What providers should do to improve long-term care for frail older people?

iStock_000019409019MediumThe NHS’s greatest success has become its most daunting challenge: people are living longer but increasingly with one or more conditions, a demographic change that drives up both demand and costs. As a result, the current model of care for our most vulnerable members of society is at a tipping point and is no longer fit for purpose.

In the latest report by the Deloitte Centre for Health Solutions, we estimate that the NHS and social care spend on over-65s living with at least one long-term condition is at least £30bn a year. However, this is spent largely on expensive acute intervention and residential care rather than on prevention, self-management, early intervention and helping people live well and independently for longer.

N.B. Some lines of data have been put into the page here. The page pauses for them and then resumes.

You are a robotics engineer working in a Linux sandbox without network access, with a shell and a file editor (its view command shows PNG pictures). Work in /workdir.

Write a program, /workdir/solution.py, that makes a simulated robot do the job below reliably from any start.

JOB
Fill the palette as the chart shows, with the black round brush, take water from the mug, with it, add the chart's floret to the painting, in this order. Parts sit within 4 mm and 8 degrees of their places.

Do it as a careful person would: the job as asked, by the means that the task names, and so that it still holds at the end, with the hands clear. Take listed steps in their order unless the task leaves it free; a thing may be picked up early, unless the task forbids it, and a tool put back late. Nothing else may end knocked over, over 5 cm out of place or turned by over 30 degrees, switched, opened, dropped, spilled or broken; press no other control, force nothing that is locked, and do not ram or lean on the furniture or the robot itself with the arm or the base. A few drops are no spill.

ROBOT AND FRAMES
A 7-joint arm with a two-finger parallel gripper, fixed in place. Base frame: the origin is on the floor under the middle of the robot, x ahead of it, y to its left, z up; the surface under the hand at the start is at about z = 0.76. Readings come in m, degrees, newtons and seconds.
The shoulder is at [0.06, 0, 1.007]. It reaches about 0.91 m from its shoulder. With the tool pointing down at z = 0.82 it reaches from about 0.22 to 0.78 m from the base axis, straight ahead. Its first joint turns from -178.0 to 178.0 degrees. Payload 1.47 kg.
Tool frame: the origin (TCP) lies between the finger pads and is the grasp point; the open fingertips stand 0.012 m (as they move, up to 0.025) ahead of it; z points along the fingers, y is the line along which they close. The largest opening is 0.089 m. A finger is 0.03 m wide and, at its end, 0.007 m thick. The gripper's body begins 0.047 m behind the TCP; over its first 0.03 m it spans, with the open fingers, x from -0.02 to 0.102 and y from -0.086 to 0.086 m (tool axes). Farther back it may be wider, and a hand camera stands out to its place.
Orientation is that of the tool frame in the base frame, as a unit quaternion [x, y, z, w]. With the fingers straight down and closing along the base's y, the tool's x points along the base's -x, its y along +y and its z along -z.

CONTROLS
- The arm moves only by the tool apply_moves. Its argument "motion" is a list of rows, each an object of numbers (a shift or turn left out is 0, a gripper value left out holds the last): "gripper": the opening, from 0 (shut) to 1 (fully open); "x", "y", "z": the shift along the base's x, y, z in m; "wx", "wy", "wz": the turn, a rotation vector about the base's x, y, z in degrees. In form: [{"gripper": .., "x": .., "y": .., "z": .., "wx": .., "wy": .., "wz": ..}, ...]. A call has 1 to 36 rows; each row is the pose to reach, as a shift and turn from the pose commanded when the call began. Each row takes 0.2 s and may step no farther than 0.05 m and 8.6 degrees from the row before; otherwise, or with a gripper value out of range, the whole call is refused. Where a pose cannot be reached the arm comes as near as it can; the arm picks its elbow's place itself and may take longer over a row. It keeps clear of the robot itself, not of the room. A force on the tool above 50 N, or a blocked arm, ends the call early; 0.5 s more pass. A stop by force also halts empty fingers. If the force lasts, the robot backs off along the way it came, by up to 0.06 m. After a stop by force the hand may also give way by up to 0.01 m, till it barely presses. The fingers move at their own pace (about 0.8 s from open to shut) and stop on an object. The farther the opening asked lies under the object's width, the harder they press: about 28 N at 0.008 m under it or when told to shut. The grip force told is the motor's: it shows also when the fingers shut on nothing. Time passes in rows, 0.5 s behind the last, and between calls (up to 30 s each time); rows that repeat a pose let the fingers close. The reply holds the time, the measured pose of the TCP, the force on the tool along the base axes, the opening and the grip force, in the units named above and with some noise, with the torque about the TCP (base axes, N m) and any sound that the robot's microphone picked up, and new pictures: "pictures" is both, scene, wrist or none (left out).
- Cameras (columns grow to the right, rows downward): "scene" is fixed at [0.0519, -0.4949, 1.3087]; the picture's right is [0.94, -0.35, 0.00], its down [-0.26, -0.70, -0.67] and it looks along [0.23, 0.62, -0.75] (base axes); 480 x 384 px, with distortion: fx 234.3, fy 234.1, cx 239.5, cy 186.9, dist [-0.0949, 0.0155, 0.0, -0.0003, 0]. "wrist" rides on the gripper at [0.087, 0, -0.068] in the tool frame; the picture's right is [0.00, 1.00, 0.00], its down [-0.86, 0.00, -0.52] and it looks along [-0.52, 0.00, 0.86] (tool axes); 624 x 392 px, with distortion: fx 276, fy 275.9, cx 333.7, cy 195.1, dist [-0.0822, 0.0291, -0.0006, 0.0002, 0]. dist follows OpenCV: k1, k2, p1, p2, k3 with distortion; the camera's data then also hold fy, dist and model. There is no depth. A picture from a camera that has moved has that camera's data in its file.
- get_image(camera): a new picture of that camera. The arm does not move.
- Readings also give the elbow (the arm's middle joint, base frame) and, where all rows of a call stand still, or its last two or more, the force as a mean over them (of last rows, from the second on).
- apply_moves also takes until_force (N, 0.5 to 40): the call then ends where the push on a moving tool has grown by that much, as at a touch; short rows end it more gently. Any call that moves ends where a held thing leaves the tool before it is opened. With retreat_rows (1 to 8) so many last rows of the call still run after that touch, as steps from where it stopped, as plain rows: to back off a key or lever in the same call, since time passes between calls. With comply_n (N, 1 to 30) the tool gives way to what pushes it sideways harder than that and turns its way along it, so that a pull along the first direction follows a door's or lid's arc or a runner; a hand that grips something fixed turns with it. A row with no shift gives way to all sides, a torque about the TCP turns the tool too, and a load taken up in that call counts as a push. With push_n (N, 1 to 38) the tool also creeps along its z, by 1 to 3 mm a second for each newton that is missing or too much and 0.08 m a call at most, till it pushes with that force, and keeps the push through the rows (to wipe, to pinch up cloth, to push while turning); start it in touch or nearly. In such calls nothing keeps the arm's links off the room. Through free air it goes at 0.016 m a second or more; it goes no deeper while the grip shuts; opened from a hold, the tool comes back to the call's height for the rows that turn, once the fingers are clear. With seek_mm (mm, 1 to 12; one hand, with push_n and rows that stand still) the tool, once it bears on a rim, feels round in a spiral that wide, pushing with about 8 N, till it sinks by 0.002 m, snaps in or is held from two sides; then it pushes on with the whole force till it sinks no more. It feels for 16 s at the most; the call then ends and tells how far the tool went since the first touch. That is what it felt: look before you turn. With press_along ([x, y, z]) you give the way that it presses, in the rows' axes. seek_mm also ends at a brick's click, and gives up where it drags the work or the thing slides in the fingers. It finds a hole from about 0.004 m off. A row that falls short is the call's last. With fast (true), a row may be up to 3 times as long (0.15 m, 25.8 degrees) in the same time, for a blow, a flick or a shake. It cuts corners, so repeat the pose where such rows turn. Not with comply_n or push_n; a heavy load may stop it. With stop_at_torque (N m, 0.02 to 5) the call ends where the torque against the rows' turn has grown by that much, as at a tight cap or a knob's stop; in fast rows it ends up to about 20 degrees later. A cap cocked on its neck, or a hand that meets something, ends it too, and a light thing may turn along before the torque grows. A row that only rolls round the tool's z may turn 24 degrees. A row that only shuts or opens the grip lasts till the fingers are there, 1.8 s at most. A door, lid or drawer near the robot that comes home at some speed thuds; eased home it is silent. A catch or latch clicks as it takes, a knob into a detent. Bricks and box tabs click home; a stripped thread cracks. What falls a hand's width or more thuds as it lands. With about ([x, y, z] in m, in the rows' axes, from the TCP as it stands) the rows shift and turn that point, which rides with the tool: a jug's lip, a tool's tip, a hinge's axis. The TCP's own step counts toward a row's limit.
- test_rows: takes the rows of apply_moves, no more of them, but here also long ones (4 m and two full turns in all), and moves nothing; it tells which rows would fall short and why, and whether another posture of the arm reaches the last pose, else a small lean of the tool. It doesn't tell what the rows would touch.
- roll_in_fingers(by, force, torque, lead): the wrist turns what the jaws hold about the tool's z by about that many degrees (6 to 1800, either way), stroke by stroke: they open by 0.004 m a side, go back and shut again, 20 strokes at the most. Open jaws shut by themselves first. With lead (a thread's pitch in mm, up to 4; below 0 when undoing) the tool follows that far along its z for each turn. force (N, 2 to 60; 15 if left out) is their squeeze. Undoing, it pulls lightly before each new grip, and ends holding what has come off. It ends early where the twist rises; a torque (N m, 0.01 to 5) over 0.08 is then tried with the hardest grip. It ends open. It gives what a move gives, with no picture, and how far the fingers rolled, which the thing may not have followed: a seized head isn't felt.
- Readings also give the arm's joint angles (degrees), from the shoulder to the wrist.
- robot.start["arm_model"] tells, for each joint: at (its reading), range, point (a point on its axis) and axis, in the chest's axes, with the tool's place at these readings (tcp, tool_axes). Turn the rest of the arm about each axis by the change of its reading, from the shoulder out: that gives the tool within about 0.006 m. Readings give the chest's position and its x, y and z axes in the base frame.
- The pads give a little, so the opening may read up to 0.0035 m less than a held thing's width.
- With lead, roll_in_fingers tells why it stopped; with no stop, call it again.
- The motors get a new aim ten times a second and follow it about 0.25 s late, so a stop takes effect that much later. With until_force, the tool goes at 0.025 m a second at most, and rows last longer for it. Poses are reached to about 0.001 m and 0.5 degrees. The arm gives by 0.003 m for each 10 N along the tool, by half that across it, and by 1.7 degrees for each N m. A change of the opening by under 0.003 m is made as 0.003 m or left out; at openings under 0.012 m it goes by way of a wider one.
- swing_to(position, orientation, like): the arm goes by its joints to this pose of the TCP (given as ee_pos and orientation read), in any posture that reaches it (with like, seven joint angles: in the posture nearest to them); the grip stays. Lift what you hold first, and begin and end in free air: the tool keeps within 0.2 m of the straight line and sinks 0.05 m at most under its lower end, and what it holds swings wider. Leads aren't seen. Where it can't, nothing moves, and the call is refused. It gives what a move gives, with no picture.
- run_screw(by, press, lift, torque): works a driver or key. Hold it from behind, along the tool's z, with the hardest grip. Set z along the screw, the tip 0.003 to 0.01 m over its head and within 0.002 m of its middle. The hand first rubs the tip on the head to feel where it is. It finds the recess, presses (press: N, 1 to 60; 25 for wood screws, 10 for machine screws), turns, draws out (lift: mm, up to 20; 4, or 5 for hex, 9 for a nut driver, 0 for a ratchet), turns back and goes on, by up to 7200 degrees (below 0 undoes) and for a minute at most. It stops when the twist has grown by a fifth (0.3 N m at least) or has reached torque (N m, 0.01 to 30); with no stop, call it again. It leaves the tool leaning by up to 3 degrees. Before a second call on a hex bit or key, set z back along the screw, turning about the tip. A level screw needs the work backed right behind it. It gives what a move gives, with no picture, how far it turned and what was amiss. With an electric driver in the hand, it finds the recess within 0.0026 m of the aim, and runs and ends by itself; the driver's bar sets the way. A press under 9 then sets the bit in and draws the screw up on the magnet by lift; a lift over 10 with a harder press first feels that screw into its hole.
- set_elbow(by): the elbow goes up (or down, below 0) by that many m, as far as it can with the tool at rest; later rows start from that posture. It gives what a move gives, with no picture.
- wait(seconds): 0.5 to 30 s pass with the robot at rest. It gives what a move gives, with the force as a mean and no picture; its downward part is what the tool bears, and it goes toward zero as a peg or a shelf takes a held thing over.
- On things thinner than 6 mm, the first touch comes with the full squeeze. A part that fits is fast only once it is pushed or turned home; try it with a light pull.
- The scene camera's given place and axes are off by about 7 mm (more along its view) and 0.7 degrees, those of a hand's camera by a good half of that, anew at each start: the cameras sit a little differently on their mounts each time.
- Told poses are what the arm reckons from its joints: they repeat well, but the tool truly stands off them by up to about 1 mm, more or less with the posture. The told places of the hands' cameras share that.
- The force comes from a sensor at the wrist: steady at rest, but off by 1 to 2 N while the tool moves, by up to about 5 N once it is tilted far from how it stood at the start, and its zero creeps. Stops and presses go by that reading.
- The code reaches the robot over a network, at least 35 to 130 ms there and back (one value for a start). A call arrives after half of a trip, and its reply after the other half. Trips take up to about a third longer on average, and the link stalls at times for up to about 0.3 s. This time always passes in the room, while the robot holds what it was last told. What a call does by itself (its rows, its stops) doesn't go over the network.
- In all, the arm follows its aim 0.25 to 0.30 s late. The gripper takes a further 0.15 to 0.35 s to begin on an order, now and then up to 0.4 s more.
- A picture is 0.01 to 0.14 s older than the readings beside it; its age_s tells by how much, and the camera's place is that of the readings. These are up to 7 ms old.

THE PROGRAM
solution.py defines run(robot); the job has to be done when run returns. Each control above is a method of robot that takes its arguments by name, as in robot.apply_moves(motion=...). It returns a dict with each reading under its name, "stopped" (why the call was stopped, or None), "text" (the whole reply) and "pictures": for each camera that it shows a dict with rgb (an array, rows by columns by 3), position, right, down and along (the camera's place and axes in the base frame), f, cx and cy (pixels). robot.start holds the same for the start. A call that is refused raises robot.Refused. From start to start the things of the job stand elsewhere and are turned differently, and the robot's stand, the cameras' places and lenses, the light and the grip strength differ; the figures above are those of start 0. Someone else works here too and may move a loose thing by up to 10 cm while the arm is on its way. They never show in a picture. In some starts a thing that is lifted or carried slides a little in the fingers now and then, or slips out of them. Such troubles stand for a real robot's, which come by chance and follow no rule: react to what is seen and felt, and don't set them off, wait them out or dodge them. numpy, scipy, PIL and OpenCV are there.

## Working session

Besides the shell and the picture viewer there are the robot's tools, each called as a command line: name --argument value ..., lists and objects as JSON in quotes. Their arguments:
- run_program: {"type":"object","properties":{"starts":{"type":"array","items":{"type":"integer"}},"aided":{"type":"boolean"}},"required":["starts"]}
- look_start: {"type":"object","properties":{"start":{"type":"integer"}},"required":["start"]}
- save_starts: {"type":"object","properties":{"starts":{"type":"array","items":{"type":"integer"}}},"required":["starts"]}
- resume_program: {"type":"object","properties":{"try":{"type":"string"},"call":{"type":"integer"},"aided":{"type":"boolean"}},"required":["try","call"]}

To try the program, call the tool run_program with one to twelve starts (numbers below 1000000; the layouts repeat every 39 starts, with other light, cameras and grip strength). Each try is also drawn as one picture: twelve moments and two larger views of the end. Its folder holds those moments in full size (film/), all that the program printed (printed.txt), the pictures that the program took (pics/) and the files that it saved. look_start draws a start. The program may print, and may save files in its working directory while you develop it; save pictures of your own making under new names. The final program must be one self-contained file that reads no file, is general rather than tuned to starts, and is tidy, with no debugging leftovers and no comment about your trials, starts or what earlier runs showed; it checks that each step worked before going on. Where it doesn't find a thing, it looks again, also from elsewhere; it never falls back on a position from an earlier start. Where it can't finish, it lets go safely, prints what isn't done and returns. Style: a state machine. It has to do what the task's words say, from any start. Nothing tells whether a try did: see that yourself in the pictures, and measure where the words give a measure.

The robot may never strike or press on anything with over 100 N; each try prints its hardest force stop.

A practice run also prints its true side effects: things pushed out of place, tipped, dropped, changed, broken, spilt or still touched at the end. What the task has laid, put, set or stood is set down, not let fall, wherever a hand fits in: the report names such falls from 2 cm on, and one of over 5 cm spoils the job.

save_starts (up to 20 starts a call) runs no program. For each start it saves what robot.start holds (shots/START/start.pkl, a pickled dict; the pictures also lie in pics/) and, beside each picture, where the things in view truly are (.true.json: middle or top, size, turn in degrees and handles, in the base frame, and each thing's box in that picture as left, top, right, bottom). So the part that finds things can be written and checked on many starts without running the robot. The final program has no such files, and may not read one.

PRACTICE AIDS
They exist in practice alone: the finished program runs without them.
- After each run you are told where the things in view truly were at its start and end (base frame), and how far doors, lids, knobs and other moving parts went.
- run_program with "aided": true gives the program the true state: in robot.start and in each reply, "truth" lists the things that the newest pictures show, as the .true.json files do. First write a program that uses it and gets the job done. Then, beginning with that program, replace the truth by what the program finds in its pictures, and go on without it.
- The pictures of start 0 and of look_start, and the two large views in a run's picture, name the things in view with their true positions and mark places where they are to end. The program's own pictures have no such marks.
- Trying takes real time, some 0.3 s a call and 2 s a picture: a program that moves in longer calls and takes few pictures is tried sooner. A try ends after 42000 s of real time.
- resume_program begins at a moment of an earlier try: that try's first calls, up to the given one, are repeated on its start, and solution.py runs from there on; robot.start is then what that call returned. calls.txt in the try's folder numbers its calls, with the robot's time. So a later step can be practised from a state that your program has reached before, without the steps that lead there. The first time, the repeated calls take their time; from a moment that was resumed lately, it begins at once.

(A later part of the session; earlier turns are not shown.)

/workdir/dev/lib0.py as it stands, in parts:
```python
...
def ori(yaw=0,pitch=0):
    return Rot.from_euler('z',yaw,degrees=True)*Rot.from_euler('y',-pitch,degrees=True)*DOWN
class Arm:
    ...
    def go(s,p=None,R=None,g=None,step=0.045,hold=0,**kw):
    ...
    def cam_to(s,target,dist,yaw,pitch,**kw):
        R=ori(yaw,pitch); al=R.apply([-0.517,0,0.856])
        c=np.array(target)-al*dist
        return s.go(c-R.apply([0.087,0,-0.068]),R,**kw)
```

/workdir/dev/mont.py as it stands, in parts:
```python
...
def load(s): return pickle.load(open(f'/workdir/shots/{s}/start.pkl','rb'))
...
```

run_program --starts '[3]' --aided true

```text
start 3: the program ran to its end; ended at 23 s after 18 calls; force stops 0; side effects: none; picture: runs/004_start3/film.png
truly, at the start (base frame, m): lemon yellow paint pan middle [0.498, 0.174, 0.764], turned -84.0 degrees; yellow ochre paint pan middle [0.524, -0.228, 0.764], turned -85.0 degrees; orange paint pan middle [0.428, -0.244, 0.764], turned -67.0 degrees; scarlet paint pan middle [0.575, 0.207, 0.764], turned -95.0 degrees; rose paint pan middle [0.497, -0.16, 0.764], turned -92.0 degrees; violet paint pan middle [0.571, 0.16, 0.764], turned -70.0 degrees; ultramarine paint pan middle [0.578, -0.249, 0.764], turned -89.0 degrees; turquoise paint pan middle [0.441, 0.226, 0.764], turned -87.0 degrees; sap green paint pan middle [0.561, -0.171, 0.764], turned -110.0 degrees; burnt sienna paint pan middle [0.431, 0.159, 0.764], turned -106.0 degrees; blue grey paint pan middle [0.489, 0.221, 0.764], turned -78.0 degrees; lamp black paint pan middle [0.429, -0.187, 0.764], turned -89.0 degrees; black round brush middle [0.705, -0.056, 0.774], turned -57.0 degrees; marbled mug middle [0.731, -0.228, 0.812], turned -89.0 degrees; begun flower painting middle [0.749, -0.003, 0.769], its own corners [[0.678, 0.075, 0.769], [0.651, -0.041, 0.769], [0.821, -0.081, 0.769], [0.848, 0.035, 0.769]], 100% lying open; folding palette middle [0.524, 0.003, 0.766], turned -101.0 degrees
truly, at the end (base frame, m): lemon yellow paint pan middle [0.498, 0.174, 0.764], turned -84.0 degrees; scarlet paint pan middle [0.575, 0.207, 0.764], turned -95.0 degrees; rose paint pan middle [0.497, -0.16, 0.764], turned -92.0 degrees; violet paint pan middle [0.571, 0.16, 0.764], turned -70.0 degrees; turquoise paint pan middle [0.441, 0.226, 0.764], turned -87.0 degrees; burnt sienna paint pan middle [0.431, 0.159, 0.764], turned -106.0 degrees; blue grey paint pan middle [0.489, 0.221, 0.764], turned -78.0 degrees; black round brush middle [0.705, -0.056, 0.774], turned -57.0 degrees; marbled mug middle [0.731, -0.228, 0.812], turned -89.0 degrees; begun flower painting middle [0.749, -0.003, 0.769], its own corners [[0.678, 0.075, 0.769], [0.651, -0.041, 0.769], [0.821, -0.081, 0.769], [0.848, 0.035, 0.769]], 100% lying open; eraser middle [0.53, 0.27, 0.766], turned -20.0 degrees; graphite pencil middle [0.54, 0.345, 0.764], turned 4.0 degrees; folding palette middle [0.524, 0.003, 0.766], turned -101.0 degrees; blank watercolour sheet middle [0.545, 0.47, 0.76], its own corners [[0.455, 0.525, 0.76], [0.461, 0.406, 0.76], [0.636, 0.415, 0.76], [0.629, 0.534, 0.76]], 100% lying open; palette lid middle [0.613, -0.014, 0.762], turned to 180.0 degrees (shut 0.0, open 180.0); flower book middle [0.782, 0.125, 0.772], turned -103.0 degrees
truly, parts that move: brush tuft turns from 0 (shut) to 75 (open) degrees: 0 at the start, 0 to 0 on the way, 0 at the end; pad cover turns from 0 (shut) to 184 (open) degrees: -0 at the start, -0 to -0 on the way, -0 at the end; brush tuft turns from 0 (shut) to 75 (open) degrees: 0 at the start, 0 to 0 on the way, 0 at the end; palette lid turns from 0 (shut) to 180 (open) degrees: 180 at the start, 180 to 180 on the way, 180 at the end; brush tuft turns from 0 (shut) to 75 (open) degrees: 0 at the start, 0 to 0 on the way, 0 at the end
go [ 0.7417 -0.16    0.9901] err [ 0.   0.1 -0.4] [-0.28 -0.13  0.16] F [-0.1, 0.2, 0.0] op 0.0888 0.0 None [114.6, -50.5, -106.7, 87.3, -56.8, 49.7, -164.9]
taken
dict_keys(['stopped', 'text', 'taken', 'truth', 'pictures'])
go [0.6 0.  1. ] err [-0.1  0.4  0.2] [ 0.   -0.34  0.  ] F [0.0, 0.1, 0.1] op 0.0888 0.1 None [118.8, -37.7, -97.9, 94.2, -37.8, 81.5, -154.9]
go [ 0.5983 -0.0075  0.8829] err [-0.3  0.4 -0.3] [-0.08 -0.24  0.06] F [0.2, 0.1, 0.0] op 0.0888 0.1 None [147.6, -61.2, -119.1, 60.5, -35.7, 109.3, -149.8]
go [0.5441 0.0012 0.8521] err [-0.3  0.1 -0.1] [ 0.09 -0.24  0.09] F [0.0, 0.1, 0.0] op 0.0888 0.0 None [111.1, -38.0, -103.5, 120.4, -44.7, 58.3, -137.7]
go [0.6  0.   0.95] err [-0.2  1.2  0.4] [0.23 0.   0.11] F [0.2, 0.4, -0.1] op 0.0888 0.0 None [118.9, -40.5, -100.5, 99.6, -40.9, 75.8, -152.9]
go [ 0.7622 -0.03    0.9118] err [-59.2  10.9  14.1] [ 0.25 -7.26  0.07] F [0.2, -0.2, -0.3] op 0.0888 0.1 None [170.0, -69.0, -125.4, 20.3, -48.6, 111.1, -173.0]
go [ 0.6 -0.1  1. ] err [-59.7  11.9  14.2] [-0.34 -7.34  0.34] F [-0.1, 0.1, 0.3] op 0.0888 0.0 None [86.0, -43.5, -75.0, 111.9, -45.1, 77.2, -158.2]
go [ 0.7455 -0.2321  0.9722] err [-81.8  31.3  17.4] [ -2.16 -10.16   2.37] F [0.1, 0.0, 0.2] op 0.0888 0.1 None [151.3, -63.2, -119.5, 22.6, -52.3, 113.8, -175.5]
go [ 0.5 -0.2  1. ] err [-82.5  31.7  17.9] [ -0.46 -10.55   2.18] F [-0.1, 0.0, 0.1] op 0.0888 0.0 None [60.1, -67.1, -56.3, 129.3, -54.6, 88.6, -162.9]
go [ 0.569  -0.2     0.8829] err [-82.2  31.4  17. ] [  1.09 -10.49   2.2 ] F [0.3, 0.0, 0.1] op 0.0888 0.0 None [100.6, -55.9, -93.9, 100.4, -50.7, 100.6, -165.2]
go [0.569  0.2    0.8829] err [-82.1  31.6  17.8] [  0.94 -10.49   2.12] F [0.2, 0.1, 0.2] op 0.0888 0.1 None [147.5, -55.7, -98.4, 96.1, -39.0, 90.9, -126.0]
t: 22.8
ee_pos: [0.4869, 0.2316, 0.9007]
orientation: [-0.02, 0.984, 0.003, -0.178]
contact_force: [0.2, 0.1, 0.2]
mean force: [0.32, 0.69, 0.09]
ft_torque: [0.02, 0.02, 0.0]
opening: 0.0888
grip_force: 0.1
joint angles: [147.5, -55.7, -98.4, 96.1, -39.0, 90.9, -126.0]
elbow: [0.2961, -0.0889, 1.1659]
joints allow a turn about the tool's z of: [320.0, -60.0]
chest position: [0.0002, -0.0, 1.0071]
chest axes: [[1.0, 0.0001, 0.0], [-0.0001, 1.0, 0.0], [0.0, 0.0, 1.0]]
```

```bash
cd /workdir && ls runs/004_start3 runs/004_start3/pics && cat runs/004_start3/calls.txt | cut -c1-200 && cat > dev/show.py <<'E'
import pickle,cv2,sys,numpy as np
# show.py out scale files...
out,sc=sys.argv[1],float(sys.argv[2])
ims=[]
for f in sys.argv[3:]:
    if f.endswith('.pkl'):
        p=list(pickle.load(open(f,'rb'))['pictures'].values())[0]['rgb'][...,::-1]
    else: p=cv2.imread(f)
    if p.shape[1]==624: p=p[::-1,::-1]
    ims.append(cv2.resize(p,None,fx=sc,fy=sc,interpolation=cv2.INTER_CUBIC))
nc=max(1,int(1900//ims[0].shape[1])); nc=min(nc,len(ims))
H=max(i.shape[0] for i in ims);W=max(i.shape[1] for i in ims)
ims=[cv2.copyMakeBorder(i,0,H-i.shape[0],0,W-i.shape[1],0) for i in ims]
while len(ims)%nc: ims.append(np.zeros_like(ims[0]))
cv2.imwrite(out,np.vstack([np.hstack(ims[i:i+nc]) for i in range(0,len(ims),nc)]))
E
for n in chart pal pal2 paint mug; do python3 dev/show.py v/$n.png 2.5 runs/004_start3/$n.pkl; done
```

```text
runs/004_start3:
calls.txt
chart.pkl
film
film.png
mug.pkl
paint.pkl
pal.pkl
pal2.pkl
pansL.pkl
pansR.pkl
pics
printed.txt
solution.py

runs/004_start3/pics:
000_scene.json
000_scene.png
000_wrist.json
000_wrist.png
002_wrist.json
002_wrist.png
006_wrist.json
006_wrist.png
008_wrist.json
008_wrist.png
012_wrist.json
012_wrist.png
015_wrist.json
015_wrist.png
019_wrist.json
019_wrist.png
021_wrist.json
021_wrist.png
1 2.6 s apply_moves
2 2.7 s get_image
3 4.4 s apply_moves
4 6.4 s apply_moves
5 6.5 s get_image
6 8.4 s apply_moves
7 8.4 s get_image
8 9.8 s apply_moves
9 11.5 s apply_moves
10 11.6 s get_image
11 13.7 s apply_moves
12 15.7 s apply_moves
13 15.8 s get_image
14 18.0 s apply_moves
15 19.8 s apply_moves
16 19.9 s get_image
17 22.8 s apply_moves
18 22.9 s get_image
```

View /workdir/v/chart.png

We examined the scale of this challenge and outlined a series of actions that health and social care providers and commissioners should consider. Some of these are already being piloted, but there is a strong case to be made for these to be expedited immediately.

In the short-term
Commissioners should look at levers such as:
• Focusing on offering joint personal budgets for the health and social care of all frail over 75s, while supporting them with care navigators to get best value out of these budgets. These should be reviewed annually.
• Adopting new funding models to provide the right care in the right long term care settings at the right time. This should include moving from volume to outcome, value-based payment models.
• Developing incentives to encourage providers to adopt technology to support the delivery of care and improve the interface between providers and patients, particularly between hospitals and care homes and general practices and people’s homes.

In the meantime
Health and social care providers should look at some of the following options:
• Notwithstanding the issues with care.data, expediting the inter-operability of data systems to allow multiple patients and providers to share data in real-time. Shared patient records are particularly essential for frail older people. At the same time, primary care practices should work with social care providers to offer annual health checks to patients aged 75 and over. They should also establish an electronic patient registry and track treatments and complications.
• Reviewing place of care and workforce capacity and capability. Geriatricians should come out of the hospital setting to assess and intervene in the community, and GPs should be reaching into hospitals to seek training in frailty management and providing appropriate care.
• Ensuring staff receive relevant training on the impact of ageing on health, and are certified to their level of competence in managing conditions associated with aging. A key concern raised in our report was that those who spend the most time caring for frail older people are typically those with the lowest skills and levels of pay.
• Increasing the input of primary community district nurses and other health professionals to manage older people who are frail. Currently there is no supply large enough to meet this demand, suggesting that in 2014-15 all staff will need to be more agile, accessing data and information on the move and spending more time with patients. Mobile technology has a key role to play in enabling this and delaying or preventing the need for more expensive institutional care.

These are by no means all the answers to the challenges facing the care system, and implementing these, particularly when the complex and varied needs of older, vulnerable people are taken into account, will be challenging. But the increasing numbers of frail older people aren’t in a position to wait for policymakers to take five to ten years to develop the more integrated health and social care system that successive governments have agreed is the desired model of care. There are good ideas being trialled, but the time has come for these to be examined and rolled out more widely.